Séance 1
Qu’est-ce que le développement international?
Les mots comptent
À la suite de la chute du mur de Berlin en 1989 et de la fin de la grande polarisation politique entre bloc de l’Est (soviétique) et bloc de l’Ouest (américano-européen) qui avait profondément divisé le monde international, de nombreux analystes ont suggéré que le monde devait désormais être pensé en termes de Sud, de Nord, de l’articulation Nord/Sud et des tensions qui allaient devenir plus visibles entre ces régions du globe. En somme, d’une division Est/Ouest, le monde des années 90 entamait une ère de divisions entre le Nord et le Sud, ce qui a constitué tout un déplacement dans la manière de voir l’international sous de nouveaux angles.

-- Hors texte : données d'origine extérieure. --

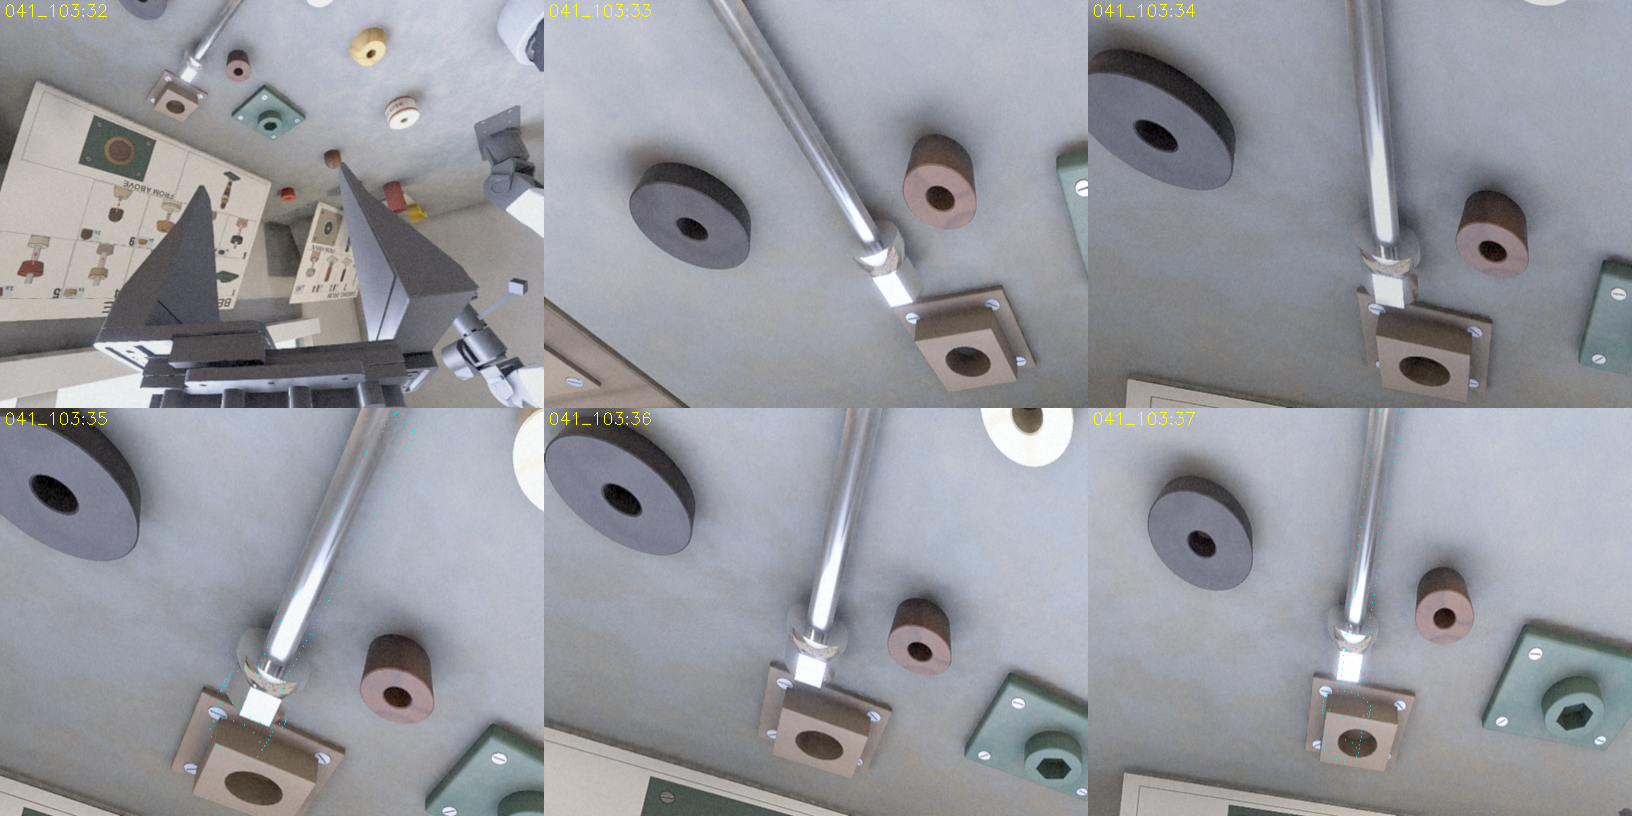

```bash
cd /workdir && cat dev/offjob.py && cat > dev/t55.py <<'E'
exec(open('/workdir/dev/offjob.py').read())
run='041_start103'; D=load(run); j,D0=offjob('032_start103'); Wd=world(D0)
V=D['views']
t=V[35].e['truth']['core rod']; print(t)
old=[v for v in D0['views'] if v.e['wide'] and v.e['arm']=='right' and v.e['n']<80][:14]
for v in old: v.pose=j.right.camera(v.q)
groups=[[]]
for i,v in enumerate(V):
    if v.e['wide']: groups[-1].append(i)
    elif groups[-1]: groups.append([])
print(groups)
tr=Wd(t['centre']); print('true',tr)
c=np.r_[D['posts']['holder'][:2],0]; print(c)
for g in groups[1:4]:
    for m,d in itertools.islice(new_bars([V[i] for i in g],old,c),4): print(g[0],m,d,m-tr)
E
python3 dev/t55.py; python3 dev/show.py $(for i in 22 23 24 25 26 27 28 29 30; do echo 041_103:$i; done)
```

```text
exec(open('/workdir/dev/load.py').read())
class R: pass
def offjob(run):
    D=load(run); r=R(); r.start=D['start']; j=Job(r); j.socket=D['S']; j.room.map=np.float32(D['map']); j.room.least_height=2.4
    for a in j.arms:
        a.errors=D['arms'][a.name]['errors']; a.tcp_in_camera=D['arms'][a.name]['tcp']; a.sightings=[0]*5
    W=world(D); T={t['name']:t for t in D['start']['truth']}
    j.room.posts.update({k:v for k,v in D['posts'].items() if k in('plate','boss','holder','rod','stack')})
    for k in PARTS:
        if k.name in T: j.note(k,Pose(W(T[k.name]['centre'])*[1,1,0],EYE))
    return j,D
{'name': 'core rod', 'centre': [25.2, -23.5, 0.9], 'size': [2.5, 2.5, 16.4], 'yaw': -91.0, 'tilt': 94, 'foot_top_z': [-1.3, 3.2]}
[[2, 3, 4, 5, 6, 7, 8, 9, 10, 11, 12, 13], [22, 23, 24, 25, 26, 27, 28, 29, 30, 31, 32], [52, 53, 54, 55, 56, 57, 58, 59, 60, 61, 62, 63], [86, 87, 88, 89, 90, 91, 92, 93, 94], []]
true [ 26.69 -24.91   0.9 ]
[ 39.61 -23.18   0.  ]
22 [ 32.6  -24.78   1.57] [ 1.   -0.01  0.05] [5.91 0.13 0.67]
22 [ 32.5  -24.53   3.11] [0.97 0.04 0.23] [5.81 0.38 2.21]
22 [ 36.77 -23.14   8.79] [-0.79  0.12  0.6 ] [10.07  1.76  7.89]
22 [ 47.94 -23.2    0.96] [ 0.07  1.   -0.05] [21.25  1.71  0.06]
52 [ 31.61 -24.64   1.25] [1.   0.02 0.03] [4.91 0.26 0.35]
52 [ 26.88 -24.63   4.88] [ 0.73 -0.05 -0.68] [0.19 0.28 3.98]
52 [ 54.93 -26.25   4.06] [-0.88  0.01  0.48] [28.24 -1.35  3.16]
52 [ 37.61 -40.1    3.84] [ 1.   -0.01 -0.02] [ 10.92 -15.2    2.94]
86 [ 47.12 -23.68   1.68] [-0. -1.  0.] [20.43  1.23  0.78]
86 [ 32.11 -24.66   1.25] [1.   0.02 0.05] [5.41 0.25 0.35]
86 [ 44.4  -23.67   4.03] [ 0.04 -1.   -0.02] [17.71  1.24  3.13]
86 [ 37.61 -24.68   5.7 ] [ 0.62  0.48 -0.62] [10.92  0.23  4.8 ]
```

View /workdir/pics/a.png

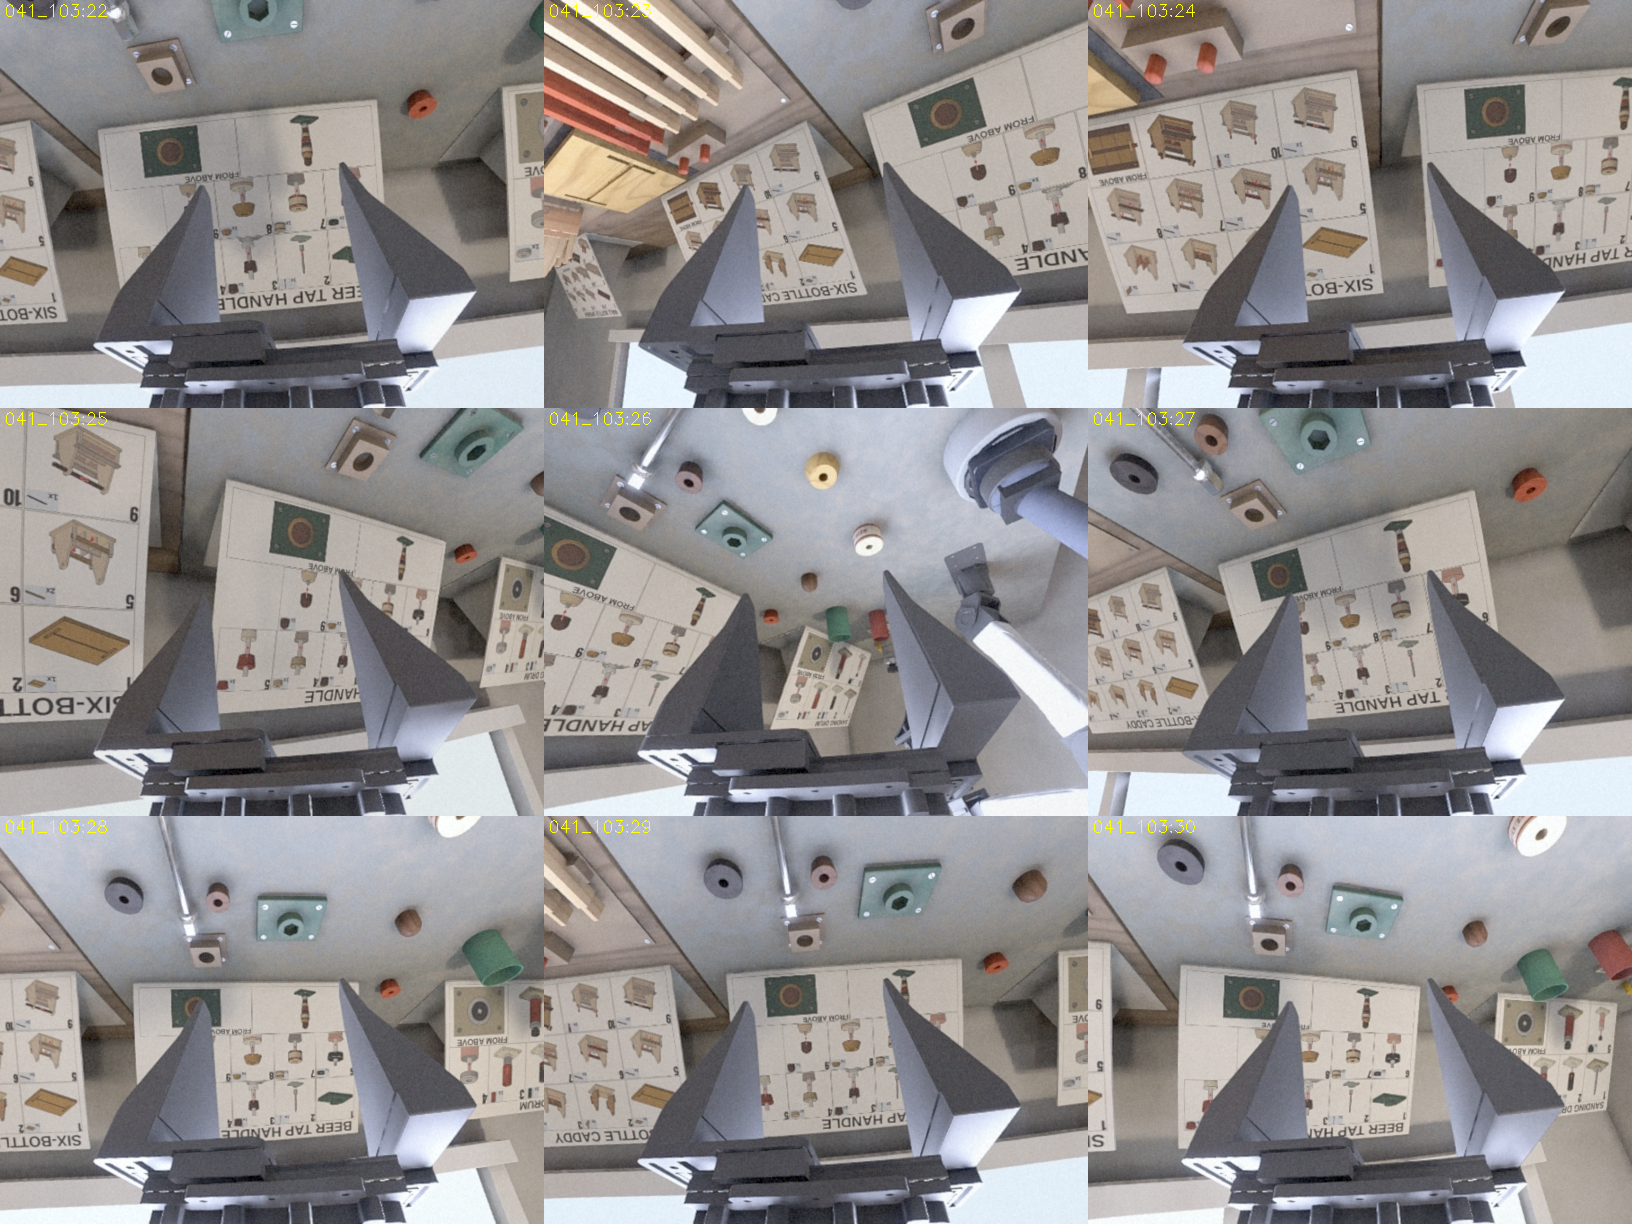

Bien qu’ils ne soient en rien confinés aux pays du Sud, les grands enjeux du XXIe siècle, comme la pauvreté, les guerres et les conflits internes, les catastrophes naturelles ou les épidémies, y sont largement surreprésentés. Le Sud n’est évidemment pas forcément une région géographique immuable, se situant en dessous d’une ligne imaginaire départageant nettement la planète en deux zones séparées. Le terme renvoie à un ensemble extrêmement diversifié de pays et de populations se situant, symboliquement et matériellement, en dehors du monde occidental industrialisé comme nous le connaissons, avec l’abondance, la relative stabilité sociopolitique, l’hyperconnectivité ou le surconsumérisme qui ont tendance à le caractériser.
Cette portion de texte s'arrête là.